山下達郎「ソノリテ」


一人のミュージシャンが30年に渡ってファンの心つかみ続けるというのは稀有な事です。


ファンは皆、そのミュージシャンの音楽に長い間感動しつづけるのですが、ある人はその音楽を「ワンパターン」といい、ある人は「大いなるマンネリ」といい、ある人は「確立されたスタイル」といいます。


もしかしたら私は年齢を重ねていくうちに山下達郎さんに「寅さん」をどこかで求めていたのかもしれません。自分の頭の中でできあがった山下達郎しか受け入れられないとしたらファンとしては寂しい事です。


がしかし、寅さんの山田洋二監督は寅さんの後に「たそがれ清兵衛」を作る胆力をしっかり養っていた上に、寅さんから清兵衛へ至っても彼の映画には根っこのところで人間の優しさを表現する一貫性もあるのです。達郎さんはきっとそんな創造力をもった人であるはずで、ファンはそれを見極めてこそ長いファンだと確信しています。

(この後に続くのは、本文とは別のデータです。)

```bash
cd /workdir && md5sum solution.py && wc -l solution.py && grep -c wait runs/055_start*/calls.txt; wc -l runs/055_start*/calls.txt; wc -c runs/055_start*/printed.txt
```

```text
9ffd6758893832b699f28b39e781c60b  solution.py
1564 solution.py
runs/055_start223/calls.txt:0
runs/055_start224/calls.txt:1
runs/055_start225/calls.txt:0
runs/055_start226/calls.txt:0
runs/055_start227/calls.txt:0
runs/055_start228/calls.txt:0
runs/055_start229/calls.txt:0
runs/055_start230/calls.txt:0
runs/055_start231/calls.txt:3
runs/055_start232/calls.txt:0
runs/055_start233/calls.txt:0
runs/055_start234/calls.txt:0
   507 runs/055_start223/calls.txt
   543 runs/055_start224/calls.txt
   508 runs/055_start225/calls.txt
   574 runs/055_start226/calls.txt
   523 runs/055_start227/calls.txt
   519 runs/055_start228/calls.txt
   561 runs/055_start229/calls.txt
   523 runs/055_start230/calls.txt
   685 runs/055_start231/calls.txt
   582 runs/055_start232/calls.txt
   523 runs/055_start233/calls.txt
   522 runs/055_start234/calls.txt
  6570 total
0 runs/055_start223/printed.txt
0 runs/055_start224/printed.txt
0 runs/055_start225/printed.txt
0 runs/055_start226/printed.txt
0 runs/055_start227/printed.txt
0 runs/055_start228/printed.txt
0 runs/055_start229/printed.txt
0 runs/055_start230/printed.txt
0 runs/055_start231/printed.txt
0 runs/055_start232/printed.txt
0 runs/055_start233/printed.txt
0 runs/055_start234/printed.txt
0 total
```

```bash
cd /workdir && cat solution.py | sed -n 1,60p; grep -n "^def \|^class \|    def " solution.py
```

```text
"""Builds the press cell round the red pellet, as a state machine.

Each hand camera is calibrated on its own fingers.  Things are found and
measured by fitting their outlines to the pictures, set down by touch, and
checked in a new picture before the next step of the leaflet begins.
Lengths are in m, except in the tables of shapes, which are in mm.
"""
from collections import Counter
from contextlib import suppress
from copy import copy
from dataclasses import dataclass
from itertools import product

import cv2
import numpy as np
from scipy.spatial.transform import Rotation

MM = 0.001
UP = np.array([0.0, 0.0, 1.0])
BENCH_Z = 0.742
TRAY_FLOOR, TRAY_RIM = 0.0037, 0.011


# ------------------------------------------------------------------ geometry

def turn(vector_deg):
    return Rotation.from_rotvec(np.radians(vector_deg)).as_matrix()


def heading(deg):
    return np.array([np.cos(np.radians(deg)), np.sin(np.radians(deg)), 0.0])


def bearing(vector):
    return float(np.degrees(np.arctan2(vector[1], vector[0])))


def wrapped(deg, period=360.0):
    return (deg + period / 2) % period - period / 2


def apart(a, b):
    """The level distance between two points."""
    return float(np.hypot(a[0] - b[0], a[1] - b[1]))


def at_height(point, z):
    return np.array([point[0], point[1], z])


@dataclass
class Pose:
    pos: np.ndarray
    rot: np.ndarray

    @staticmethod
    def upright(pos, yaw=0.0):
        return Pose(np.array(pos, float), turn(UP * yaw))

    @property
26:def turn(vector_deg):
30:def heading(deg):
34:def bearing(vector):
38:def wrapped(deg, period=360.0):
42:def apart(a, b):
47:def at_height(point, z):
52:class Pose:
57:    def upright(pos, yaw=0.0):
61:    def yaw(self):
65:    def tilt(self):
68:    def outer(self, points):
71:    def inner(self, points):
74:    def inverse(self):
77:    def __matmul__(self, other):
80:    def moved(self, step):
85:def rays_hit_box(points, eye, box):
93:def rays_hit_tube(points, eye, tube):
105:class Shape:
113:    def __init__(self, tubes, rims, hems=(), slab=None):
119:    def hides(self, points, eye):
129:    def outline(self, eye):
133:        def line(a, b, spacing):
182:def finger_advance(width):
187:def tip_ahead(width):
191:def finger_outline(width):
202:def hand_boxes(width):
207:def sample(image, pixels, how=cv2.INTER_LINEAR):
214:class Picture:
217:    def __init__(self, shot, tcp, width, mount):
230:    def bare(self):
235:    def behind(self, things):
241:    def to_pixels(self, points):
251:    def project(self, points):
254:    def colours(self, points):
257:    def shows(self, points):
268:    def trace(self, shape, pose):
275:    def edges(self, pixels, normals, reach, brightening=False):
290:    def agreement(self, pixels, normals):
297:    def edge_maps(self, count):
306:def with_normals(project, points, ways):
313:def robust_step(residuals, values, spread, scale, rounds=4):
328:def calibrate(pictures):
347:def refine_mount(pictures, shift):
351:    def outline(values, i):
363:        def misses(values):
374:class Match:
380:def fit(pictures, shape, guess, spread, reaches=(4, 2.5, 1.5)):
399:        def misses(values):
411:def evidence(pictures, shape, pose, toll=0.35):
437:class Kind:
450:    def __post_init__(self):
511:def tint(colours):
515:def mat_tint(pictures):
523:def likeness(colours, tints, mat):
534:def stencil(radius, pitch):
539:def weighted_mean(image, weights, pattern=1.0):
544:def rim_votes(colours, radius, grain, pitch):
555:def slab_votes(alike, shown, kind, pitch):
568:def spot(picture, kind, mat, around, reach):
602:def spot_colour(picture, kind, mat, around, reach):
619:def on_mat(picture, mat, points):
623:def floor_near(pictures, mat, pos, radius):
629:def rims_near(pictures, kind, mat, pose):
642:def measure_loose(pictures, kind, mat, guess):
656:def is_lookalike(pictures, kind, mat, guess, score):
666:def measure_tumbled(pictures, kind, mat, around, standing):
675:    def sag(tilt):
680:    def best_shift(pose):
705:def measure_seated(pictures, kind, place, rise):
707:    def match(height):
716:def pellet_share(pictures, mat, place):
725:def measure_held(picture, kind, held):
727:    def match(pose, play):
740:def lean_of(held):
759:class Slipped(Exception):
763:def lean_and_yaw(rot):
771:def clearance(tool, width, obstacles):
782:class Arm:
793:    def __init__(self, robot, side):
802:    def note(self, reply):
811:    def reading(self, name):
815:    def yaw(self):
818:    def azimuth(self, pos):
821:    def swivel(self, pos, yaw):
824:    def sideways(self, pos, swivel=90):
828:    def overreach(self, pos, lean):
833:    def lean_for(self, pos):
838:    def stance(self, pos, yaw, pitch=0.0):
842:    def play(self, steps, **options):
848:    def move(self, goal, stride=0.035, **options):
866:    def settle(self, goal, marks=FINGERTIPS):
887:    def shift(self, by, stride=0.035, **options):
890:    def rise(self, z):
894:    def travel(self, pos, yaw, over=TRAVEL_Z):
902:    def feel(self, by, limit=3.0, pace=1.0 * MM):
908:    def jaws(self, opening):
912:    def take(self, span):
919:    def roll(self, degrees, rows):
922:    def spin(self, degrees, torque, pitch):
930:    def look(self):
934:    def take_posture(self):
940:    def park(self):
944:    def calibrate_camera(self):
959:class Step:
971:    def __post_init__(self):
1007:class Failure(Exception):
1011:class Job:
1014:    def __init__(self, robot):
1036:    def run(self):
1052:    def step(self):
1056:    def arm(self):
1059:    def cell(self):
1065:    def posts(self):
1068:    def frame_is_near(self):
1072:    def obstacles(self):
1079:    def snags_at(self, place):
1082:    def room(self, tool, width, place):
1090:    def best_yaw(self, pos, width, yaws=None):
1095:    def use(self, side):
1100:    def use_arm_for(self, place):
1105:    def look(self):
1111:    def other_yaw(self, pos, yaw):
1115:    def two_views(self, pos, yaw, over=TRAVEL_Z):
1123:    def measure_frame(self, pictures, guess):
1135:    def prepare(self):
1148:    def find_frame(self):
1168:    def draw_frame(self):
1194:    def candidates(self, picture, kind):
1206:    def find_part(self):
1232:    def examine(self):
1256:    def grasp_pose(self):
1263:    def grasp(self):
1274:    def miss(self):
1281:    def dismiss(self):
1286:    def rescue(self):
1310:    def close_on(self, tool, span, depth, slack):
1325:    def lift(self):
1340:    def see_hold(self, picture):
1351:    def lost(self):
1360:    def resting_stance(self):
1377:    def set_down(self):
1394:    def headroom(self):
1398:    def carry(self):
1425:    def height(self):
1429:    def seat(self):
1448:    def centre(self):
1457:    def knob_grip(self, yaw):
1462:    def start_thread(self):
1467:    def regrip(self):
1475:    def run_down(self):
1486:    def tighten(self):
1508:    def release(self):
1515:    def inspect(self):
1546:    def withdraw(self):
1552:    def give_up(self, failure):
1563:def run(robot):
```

何度も新作「ソノリテ」を聞いていると最初に感じた小さな違和感は次第にほぐれてきてはいるのですが、私のような卑小な音楽のイメージしか喚起できない人間には、二曲目「KISSから始まるミステリー 」のラップ部分をとぱらっていただき、四曲目「忘れないで」を奥様(竹内まりあさん)のレパートリーにしていただくだけでアルバムのイメージはかなり変わってくるのではないかと思うようになってきました。


しかしファンってのは全く勝手なもんでありますな。